2018: CPST IV: 36,727 (65 %) 19,183 (35%).

But 2024 will be the first year that Aiken County voters will be asked to voluntarily tax themselves at a 2 percent rate on all retail goods except unprepared food.

Aiken School District Superintendent King Lawrence presented the “Penny Sales Tax” plan to the Aiken County Legislative Delegation on August 22. It will be the first one-percent School District sales tax referendum in ten years.


Cumulative Effect of State and Local Sales Taxes

The culmination of the two one-percent sales taxes and the State’s
6 percent sales tax is an 8 percent sales tax in Aiken County for all retail sales except for unprepared foods.

But state law also allows local governments to charge “hospitality” sales taxes on prepared foods, and these sales taxes are also slyly marketed as one-cent or penny taxes. The City of Aiken enacted a one percent hospitality tax in 2015, and the City of North Augusta’s hospitality tax dings diners at a 2 percent rate—a rate that tends to undermine any “penny tax” marketing by tax-hungry officials.

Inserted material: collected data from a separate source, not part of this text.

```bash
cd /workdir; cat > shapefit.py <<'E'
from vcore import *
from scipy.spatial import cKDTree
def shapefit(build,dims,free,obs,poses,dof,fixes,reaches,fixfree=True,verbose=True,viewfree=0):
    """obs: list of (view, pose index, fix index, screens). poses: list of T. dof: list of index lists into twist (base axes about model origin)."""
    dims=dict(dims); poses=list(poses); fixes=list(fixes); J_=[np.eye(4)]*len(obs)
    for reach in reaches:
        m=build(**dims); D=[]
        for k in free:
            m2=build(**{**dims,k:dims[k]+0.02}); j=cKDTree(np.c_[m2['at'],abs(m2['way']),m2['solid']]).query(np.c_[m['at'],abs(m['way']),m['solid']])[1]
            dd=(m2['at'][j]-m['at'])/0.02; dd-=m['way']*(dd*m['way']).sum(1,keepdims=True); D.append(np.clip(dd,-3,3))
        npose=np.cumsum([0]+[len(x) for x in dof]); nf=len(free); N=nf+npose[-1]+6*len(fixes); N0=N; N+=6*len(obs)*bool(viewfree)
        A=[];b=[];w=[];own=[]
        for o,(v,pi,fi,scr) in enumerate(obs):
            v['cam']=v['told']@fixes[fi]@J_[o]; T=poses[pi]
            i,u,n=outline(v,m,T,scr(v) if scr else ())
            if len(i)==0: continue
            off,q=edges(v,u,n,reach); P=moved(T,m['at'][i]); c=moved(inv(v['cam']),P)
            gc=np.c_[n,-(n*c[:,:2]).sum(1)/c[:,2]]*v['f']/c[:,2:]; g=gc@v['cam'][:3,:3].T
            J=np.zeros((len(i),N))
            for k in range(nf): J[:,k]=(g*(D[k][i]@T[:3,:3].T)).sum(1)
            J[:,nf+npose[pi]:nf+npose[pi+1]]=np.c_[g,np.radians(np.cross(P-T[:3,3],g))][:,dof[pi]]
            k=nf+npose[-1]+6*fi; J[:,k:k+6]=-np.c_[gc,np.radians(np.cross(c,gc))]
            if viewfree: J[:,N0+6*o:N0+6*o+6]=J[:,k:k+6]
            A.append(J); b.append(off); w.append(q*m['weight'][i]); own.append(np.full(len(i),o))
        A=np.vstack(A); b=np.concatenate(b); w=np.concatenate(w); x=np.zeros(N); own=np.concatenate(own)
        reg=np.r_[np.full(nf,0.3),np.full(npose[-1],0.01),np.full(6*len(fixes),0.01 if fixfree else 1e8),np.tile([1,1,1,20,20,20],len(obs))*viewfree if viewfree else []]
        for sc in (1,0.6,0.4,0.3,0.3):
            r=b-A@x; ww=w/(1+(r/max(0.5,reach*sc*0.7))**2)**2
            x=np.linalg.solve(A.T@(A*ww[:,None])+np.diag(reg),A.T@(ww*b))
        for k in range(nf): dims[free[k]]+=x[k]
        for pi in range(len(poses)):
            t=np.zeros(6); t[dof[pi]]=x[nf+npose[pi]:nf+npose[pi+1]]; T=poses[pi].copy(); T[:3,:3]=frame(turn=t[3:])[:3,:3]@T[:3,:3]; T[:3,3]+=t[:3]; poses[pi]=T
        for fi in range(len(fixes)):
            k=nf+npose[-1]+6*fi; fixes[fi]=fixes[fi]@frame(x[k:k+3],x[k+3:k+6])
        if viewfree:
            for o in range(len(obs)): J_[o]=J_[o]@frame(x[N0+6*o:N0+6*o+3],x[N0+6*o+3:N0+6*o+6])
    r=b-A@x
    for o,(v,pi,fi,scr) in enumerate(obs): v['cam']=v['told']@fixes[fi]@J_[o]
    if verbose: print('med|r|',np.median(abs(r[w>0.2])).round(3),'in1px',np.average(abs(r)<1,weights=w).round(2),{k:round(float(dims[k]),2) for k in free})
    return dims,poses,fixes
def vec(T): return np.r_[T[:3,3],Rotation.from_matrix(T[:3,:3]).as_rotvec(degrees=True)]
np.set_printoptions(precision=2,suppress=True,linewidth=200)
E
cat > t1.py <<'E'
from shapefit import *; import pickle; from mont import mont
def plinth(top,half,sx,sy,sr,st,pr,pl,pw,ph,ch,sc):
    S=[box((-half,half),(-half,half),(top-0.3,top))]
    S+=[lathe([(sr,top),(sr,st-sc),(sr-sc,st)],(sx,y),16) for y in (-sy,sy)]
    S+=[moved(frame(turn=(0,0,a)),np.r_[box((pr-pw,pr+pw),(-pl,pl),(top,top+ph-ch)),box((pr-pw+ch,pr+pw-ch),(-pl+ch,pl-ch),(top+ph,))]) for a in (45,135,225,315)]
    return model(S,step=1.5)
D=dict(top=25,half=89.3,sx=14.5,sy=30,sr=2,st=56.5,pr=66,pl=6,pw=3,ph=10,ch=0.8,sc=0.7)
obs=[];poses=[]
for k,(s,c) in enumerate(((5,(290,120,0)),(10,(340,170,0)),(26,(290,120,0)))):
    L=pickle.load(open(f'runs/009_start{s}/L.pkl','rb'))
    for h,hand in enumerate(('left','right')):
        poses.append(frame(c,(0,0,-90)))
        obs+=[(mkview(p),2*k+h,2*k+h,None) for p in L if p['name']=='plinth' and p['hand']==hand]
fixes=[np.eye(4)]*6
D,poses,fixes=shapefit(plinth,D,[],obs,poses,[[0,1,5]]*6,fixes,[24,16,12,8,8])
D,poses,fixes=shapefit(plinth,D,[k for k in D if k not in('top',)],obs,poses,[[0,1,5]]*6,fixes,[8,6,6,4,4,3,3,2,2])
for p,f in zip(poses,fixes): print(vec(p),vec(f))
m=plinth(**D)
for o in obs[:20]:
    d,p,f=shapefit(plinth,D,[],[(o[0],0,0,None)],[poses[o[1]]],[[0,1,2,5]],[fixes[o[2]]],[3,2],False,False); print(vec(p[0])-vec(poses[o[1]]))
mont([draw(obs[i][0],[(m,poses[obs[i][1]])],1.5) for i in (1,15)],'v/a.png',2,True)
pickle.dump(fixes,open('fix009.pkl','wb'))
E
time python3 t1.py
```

The accumulation of these sales taxes when purchasing a restaurant meal, grocery store or convenience store hot bar food, or even freshly cut fruit, reaches a level of 9-10 percent depending upon the hospitality tax rate. This taxation rate, which is never referred to as a “dime tax,” means people dining out in Aiken and North Augusta involuntarily tithe the government two-thirds as much as the standard fifteen percent voluntary tips to waitresses, waiters, bartenders, and other servers.

What If?

As a result of years of dependency on voter-approved, one-percent sales taxes for capital projects, local government officials tend to take the revenues for granted. Planning is already ongoing to compile a list of projects for the referendum, but the very act of making that list can have the effect of assuming the next referendum will pass and allow both essential and pet pork projects to be funded. For example, at a recent Aiken City Council meeting, city officials informed citizens concerned about the condition of the Smith-Hazel Recreation Center’s gym floor that funding to correct its subpar condition will be in the next CPST.

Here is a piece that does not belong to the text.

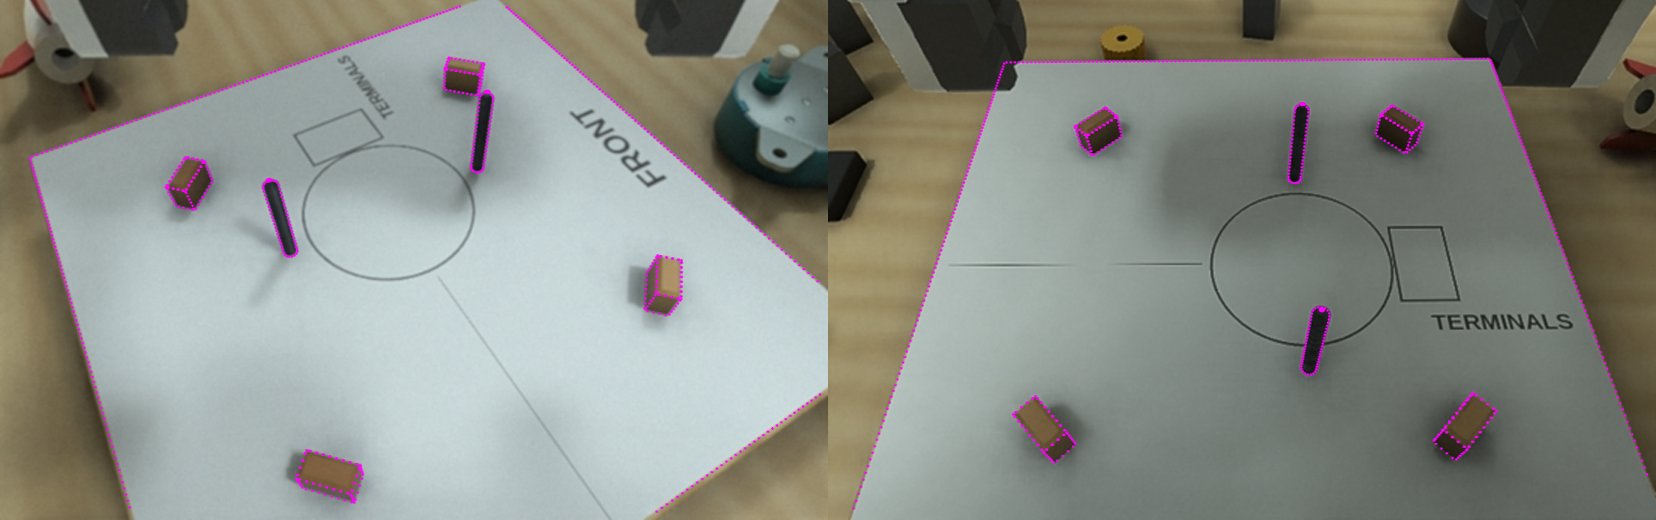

But whether viewed as a renewal of existing tax or new taxes, under current referendum plans Aiken County voters will be asked for the first time to essentially tax themselves at a 2 percent rate. The fact that the referendums will be on the Presidential election ballot, which attracts considerably more voters, might add more uncertainty to the vote.

What will happen if voters say no to one or both of the referendums, and choose instead to force local governments to adapt to fewer funds? So far, there is little evidence that elected officials or their administrators have considered that possibility.

FOOTNOTES

(1) Aiken County Capital Sales Tax Projects from 2000 to present can be viewed from this county webpage.

(2) These county-wide sales taxes are authorized by South Carolina law, which permits counties and municipalities to choose to either exempt or allow sales taxes to be collected for unprepared food purchases. Unprepared foods are defined as any food product that can be purchased with USDA food stamp program.

Aiken County currently exempts unprepared foods, which is in line with the state sales tax system. Since 2007, the State of South Carolina has exempted unprepared foods from the state-wide sales tax through legislation that also reduced the state rate from seven percent to six percent.

(3) The 2014 APSD sales tax referendum was followed four years later by a bond referendum which passed by a margin of 59 to 41 percent. Unlike the sales tax referendum which was spread across the county, the bond was disproportionately benefitted North Augusta- with $ going to two new schools and two upgraded schools.